Клиенты были уверены, что работа известного психотерапевта начинается с того момента, как они входят в класс групповых занятий: «мы заплатили за чудо, дайте его нам», говорили их лица. И тут же скисали, когда вместо обещанных молвой экстазов и озарений попадали на как будто обычный треп самых обычных, большей частью неприятных, людей. Они горделиво сидели, молчали, вздыхали, оплакивая оплаченные вперед сеансы, и свысока поглядывали на других членов группы.

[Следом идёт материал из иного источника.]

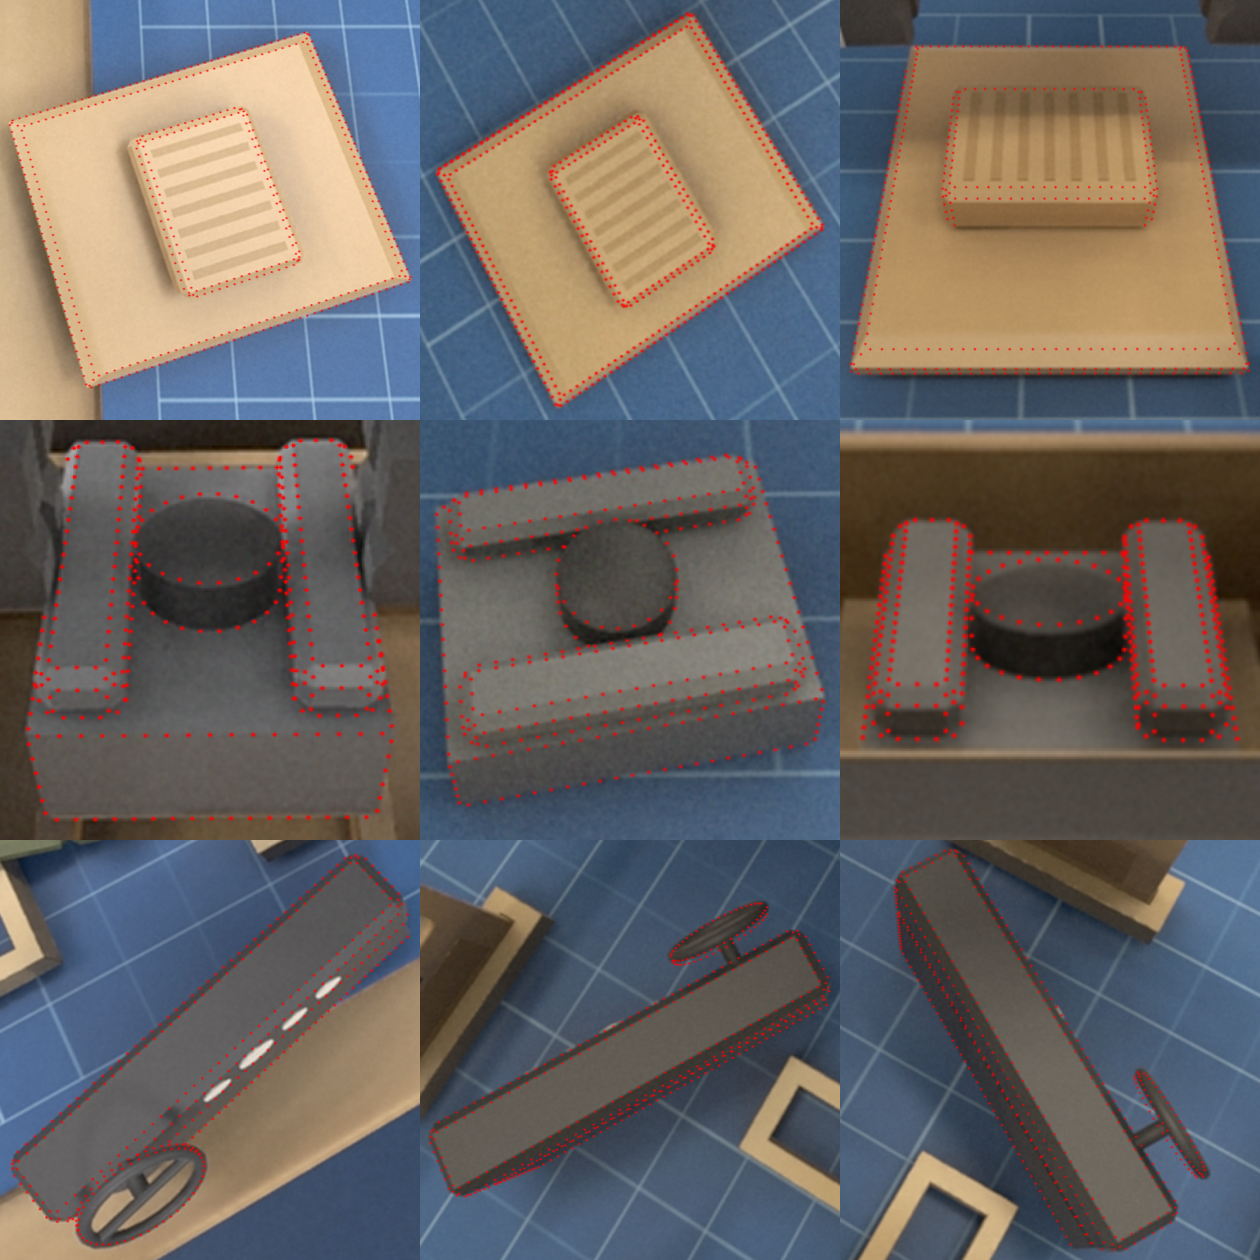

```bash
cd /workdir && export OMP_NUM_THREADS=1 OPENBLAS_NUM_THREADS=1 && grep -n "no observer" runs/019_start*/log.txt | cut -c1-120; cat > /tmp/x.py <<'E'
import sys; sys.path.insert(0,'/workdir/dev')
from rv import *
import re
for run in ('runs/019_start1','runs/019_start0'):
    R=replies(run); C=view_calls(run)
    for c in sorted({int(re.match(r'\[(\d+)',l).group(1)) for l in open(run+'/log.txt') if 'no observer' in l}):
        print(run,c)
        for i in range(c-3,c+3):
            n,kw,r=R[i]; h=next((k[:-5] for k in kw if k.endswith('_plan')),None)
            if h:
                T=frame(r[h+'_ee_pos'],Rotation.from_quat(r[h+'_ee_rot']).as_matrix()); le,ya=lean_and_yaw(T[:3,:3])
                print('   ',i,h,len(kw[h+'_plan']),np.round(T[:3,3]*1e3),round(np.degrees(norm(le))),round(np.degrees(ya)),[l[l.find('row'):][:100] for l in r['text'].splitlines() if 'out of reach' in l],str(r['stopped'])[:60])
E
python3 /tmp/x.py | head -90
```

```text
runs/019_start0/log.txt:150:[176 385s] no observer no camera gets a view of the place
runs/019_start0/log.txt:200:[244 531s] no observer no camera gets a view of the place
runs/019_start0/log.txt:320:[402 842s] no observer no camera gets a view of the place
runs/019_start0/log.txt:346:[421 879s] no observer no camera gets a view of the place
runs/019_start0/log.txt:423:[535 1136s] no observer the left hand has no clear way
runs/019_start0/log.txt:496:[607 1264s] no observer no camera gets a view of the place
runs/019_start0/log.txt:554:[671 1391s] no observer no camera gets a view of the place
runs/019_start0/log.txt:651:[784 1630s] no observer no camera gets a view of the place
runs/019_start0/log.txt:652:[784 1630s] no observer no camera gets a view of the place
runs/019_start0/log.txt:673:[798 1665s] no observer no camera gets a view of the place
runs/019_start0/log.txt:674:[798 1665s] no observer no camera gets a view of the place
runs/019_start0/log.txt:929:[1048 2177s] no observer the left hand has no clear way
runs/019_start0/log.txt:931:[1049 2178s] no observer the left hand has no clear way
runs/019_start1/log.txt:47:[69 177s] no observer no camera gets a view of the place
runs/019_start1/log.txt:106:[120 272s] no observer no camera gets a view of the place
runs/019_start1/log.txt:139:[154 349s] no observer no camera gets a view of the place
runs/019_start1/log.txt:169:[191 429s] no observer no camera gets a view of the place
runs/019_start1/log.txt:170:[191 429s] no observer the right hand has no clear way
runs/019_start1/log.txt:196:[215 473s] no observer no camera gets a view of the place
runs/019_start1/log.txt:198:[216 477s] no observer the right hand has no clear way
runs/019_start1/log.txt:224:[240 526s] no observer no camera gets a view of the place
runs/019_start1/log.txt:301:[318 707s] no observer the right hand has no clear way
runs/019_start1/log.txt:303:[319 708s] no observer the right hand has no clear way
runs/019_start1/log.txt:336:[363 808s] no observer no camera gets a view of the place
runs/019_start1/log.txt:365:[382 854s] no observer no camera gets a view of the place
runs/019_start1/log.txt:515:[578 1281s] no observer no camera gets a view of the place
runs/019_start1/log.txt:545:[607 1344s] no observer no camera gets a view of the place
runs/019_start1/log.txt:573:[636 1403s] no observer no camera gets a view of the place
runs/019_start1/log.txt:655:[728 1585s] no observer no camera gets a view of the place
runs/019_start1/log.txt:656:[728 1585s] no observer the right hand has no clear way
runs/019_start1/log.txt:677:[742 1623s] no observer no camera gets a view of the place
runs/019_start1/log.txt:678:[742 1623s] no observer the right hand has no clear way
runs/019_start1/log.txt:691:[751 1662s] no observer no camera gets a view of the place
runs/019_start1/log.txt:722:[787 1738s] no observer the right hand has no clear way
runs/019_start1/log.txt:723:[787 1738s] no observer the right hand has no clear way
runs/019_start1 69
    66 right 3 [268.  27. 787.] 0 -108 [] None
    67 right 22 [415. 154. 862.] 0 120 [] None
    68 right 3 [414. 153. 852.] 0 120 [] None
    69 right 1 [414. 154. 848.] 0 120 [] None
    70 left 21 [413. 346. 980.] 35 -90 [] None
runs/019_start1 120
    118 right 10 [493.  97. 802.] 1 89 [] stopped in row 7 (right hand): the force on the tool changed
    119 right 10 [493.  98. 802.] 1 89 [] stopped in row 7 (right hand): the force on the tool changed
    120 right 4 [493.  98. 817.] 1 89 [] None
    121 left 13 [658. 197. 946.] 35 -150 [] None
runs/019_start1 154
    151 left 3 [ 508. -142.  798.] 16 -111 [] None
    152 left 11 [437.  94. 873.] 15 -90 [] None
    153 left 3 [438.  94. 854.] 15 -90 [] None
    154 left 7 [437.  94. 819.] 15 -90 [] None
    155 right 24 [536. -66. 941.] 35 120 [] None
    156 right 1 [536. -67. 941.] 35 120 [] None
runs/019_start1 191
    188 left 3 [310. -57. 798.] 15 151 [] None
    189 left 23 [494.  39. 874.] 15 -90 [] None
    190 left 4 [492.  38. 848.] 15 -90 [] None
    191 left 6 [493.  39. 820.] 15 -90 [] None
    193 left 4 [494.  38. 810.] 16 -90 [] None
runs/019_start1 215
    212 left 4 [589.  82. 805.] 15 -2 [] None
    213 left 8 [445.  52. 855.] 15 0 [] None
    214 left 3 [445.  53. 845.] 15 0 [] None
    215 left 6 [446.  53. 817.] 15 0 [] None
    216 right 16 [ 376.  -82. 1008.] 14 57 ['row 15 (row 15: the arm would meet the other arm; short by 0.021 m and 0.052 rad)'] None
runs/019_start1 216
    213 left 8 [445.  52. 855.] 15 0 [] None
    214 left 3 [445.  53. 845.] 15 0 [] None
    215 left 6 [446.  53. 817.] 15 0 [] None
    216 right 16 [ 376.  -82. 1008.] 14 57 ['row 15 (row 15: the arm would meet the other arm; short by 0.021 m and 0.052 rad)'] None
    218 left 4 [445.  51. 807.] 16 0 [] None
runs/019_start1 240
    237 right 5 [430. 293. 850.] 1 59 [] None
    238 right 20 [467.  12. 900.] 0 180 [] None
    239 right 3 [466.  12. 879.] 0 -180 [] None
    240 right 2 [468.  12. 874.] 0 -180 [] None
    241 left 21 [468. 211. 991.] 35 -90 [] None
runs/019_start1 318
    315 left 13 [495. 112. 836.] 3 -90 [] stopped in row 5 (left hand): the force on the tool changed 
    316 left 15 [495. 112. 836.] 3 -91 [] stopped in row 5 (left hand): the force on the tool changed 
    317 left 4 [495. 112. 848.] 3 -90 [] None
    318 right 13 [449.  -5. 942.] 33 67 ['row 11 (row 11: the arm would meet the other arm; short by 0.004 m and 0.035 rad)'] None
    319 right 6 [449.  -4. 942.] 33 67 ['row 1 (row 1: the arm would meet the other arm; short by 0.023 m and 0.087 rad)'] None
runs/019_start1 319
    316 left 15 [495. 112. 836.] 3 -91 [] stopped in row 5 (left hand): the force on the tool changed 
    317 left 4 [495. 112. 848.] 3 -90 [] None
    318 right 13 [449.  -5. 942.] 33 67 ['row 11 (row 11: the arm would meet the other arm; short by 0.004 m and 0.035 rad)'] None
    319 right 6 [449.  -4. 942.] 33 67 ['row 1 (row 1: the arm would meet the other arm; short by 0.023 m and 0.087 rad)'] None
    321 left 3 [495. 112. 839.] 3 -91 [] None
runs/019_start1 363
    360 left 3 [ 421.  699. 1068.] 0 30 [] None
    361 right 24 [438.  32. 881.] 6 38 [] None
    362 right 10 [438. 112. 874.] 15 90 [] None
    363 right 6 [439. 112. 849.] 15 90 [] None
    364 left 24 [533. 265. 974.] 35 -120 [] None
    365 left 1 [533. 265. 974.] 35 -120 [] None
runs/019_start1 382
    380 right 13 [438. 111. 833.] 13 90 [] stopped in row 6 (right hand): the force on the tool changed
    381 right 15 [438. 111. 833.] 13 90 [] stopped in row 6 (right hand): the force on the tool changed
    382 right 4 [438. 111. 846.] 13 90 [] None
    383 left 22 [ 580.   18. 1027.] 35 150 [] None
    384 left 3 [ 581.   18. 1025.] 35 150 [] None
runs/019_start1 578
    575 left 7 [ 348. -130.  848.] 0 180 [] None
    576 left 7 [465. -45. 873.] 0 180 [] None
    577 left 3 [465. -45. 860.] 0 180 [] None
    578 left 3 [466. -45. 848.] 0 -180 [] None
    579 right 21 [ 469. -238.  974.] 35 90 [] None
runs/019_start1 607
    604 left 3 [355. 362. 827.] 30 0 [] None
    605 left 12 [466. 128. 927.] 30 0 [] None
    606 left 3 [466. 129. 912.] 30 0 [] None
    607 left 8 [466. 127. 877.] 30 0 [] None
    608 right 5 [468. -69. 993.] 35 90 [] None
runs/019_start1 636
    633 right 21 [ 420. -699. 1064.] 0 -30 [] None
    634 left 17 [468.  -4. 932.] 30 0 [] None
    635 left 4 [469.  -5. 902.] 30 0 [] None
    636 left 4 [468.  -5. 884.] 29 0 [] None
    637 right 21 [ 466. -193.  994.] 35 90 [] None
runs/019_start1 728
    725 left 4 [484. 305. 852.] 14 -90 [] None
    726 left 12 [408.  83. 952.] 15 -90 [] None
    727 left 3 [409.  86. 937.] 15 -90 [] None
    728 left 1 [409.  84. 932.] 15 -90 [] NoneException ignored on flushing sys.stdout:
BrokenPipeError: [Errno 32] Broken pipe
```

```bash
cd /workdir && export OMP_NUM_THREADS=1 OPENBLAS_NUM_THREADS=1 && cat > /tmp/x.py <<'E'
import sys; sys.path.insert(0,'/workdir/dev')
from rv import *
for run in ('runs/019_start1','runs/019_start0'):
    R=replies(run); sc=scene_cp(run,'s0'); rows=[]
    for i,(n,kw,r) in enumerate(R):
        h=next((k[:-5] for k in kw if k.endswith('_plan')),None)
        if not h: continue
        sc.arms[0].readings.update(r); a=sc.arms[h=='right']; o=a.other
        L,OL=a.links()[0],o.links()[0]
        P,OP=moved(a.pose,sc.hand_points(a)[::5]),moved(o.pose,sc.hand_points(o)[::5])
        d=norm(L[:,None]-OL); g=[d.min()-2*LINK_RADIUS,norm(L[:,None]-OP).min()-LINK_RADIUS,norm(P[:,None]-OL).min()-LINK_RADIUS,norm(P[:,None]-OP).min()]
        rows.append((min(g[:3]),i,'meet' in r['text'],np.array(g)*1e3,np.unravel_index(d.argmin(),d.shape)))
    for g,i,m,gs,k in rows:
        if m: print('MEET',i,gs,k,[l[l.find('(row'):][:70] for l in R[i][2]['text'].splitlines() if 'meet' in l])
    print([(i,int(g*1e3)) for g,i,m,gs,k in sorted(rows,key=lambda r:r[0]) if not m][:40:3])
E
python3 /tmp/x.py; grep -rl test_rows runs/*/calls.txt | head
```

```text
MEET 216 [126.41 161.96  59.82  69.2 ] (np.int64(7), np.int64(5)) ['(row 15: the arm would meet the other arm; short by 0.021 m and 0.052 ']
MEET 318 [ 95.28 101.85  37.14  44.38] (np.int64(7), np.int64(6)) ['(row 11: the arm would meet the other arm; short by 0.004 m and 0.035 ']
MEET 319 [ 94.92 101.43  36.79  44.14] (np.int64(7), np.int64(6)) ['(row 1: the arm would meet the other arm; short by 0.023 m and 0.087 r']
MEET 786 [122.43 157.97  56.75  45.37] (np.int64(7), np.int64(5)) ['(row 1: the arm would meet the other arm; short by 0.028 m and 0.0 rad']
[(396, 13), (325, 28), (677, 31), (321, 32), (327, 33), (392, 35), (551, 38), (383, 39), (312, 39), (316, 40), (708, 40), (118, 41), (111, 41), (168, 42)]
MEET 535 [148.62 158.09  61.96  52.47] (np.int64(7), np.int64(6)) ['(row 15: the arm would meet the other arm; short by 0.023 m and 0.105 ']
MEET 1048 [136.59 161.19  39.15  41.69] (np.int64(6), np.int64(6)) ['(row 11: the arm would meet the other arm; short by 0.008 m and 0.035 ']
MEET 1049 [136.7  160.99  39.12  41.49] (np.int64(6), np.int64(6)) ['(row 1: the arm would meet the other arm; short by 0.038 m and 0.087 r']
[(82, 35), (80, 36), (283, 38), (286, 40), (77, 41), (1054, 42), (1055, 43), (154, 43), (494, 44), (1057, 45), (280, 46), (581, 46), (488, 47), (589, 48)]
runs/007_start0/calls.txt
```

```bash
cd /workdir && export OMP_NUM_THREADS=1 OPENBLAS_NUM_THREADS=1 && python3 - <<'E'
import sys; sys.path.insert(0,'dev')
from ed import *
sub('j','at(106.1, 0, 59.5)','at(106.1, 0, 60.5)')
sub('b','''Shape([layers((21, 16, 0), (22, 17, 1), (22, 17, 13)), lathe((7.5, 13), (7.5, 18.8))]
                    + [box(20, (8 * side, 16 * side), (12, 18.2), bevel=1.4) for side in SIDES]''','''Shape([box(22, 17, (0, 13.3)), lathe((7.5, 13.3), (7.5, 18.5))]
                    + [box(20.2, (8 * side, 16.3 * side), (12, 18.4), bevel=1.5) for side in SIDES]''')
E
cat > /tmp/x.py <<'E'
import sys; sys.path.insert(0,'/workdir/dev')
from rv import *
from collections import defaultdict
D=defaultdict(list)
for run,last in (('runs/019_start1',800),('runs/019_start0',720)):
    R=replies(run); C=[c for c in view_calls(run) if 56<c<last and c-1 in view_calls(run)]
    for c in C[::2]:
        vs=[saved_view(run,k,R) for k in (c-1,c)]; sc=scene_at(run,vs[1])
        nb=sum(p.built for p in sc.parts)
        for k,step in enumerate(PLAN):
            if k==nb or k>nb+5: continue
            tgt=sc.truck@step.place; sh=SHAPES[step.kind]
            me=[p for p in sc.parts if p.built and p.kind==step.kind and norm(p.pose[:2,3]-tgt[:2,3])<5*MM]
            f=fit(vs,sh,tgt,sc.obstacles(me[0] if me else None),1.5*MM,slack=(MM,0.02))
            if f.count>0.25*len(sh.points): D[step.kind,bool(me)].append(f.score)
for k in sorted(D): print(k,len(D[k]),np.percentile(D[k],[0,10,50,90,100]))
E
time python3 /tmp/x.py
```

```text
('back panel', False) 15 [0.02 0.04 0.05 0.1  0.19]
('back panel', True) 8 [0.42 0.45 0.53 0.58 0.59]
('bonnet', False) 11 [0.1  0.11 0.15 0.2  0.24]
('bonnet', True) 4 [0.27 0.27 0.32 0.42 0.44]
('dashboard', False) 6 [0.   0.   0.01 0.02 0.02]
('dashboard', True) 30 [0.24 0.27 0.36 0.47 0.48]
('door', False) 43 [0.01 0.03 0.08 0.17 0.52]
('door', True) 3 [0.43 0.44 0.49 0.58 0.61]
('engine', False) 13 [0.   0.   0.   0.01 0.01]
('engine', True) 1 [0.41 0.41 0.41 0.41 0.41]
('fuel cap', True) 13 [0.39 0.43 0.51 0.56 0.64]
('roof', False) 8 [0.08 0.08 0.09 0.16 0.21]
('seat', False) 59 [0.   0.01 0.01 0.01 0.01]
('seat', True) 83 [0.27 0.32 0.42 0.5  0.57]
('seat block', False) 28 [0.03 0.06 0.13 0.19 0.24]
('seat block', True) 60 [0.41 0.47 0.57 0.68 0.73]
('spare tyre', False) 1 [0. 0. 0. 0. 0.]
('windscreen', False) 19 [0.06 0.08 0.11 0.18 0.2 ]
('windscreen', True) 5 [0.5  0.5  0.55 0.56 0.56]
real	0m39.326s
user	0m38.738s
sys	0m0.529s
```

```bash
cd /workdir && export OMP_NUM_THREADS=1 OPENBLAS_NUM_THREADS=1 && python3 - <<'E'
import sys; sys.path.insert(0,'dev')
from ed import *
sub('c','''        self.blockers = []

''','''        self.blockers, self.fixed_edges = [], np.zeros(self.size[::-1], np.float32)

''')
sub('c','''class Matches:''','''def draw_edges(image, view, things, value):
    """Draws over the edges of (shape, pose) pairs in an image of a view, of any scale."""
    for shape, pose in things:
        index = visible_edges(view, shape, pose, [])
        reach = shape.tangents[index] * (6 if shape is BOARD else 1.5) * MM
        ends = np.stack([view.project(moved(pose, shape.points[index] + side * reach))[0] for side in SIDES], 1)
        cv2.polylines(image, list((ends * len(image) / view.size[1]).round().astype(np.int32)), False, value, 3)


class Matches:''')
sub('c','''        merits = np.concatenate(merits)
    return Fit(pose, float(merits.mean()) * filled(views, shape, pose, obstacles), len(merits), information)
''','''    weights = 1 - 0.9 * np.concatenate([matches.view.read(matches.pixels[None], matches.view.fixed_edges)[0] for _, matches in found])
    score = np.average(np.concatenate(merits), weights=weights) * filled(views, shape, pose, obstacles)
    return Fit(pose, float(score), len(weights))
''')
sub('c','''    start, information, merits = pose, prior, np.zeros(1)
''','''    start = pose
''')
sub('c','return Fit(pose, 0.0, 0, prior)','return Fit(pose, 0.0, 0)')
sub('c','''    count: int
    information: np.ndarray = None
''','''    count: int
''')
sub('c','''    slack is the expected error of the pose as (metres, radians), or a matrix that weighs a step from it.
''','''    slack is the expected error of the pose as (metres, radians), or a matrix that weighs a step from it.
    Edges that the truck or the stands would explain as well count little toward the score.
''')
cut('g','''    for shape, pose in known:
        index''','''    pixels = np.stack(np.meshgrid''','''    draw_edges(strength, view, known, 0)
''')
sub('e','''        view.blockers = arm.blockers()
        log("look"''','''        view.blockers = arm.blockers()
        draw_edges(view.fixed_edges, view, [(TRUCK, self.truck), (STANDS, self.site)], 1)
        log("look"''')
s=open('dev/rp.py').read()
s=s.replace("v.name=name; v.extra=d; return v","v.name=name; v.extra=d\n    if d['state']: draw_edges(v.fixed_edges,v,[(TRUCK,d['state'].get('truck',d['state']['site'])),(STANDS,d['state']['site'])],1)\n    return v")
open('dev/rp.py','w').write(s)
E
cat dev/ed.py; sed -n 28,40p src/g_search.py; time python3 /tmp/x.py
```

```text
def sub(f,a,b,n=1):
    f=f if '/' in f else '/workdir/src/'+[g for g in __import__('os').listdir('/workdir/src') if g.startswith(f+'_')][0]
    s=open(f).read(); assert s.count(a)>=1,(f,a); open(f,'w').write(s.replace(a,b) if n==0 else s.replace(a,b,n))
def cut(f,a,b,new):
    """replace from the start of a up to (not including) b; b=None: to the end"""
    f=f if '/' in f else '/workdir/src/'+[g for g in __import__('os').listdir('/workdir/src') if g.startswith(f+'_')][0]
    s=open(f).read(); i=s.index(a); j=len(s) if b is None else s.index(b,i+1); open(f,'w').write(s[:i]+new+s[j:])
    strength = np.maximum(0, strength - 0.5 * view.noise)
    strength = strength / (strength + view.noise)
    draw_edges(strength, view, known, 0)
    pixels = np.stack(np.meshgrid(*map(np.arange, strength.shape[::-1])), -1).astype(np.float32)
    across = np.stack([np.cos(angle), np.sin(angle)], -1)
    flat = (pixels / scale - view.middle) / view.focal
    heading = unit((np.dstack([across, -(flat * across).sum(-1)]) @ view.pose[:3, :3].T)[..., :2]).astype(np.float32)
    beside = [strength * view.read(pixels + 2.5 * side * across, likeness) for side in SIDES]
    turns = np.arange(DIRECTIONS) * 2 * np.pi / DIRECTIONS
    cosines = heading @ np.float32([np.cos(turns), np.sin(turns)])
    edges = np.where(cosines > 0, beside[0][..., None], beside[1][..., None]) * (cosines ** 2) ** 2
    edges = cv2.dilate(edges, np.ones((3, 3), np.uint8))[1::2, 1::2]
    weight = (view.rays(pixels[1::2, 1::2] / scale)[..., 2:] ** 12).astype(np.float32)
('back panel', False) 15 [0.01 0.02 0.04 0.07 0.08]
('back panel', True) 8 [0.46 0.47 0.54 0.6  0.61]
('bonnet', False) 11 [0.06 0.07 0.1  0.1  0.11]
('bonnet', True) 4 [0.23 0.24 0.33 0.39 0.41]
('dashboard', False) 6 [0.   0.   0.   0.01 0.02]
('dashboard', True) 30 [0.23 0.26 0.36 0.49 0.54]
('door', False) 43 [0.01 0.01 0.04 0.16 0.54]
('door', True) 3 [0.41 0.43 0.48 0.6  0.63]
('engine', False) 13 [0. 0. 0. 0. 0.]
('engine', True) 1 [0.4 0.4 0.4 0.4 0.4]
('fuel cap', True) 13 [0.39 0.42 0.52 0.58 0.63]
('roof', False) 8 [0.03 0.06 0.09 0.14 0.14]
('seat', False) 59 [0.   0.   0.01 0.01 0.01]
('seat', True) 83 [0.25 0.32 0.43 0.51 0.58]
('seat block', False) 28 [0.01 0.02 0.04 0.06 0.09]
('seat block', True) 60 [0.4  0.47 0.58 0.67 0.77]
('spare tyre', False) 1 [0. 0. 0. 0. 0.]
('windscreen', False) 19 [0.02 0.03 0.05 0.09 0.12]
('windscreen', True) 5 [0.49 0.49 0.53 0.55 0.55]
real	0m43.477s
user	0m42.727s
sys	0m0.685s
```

– Удивительно! – думали они.
– Непостижимо! – цедили воздух сквозь зубы.
– Невероятно! – вздыхая, поднимали глаза к потолку.
– Невероятно, чтобы в одной группе подобралось сразу столько уродов!
– Почему в них есть только то, что я ненавижу! Они что? По конкурсу дебилов сюда попали?
– Психотерапевт вообще в курсе, что они все – козлы? Почему она ничего не делает, чтобы эти твари заткнулись, наконец, и дали возможность нормальному человеку обсудить свои проблемы?
– Я не такой психопат, чтобы выходить на сцену и смотреть, как придурки орут во все горло!
И наконец:
– Верните мне деньги! Ах, договор? Подавитесь. Я так уйду!
Хватали пальто и в ярости – да-да! уже в ярости – уходили. Но на следующем сеансе их пальто вновь висело на вешалке. Тихие и раскаявшиеся присматривались к тому, что происходит в группе. И вдруг обнаруживали, что этот спектакль весь – от вешалки до финала – для них одних. Где каждый актер – карикатурный персонаж из их жизни. И все, что происходит здесь, так отвратительно правдиво напоминает его реальную жизнь за стенами театра. Правда оказывалась невыносимой. Они первыми бежали на сцену, жадно выхватывали реквизит и колотили, били, ломали, визжали, орали. До изнеможения. До освобождения. Быть может первого в их жизни.
Потом благодарили и готовы были упасть перед Воронович на колени и целовать ей руки. И некоторые падали и целовали.
Все это было скучно и однообразно. Эти вздохи и выделывания. Эти позы и взоры. Уходы-приходы Воронович знала и предвидела задолго до начала. Мужчины и женщины, молодые и пожилые, карьеристки и содержанки, младшие менеджеры и старшие менеджеры, бруталы и метросексуалы – все были одинаковыми. Она была уверена в этом твердо. Как дежурная провинциального сортира, вручную отматывая одинакового размера, не взирая на размер задницы посетителя, клочок туалетной бумаги, уверена, что срут все одинаково.